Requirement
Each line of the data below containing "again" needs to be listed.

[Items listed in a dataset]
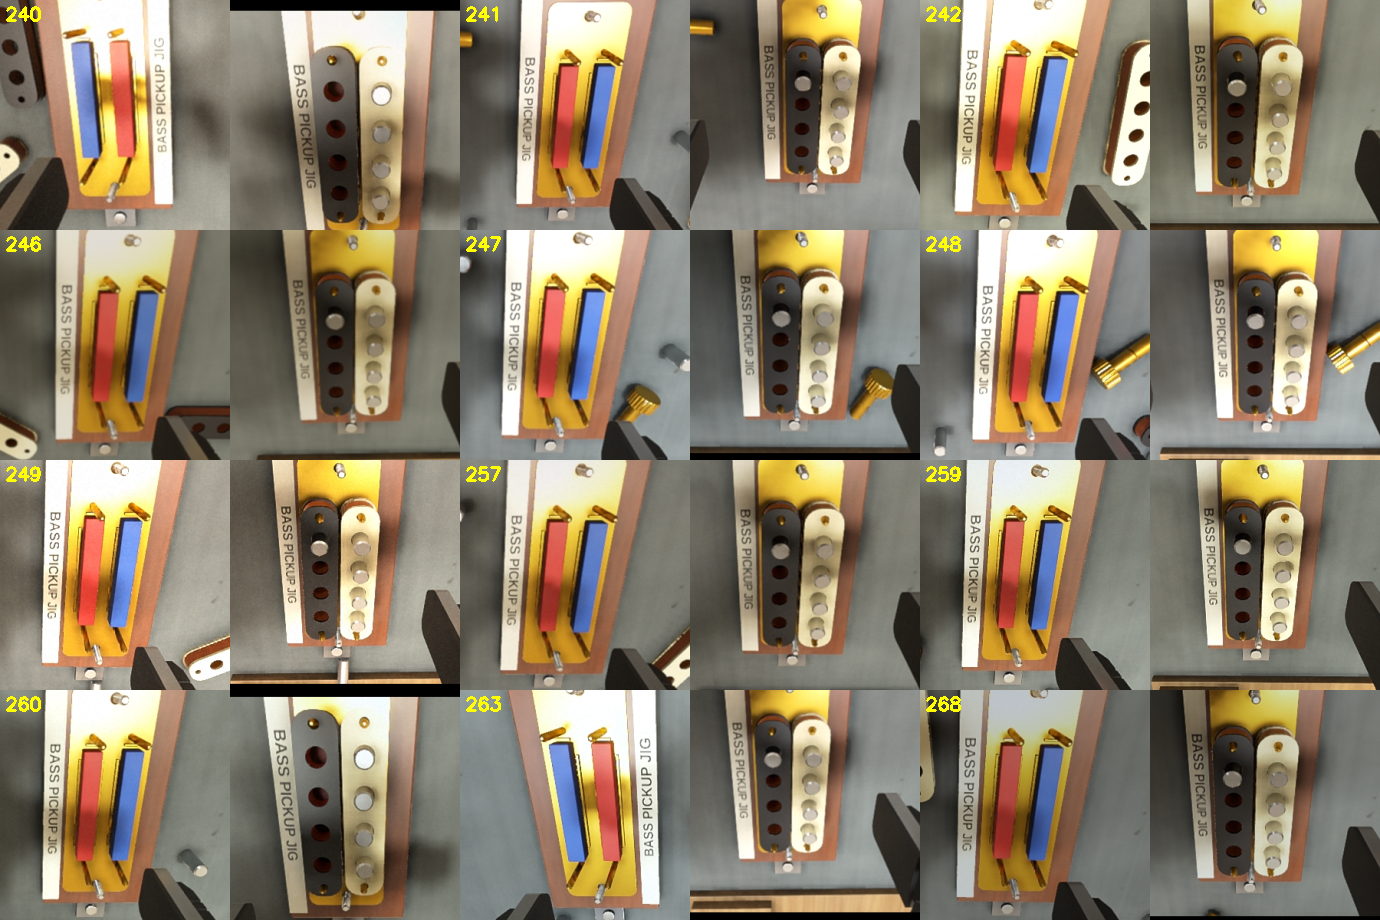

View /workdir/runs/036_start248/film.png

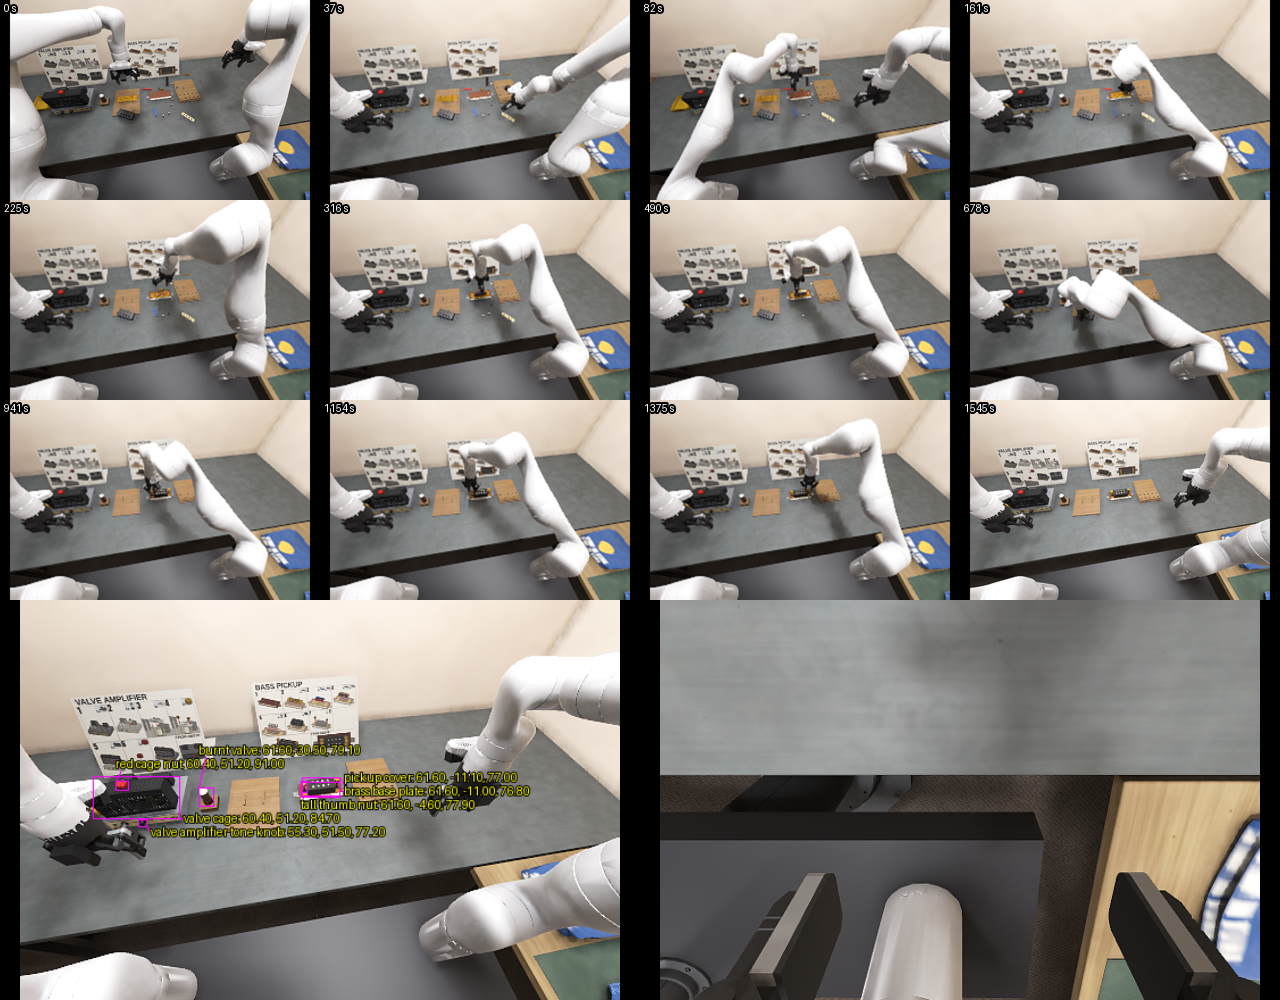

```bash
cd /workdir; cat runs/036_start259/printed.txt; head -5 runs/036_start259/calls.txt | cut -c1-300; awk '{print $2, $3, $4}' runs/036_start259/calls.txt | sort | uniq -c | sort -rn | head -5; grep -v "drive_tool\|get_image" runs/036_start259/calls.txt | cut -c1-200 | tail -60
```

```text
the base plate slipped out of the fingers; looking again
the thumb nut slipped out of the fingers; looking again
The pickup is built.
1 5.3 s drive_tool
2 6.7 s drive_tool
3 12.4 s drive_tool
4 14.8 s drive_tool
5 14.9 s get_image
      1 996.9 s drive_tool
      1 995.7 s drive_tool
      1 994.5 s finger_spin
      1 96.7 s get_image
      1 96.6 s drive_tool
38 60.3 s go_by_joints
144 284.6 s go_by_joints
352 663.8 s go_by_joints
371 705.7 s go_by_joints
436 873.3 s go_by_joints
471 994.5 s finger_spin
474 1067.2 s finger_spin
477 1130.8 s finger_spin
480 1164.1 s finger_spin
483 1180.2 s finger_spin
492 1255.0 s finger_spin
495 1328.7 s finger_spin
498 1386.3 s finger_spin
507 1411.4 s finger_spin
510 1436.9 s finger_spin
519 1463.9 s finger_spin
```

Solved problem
the base plate slipped out of the fingers; looking again
the thumb nut slipped out of the fingers; looking again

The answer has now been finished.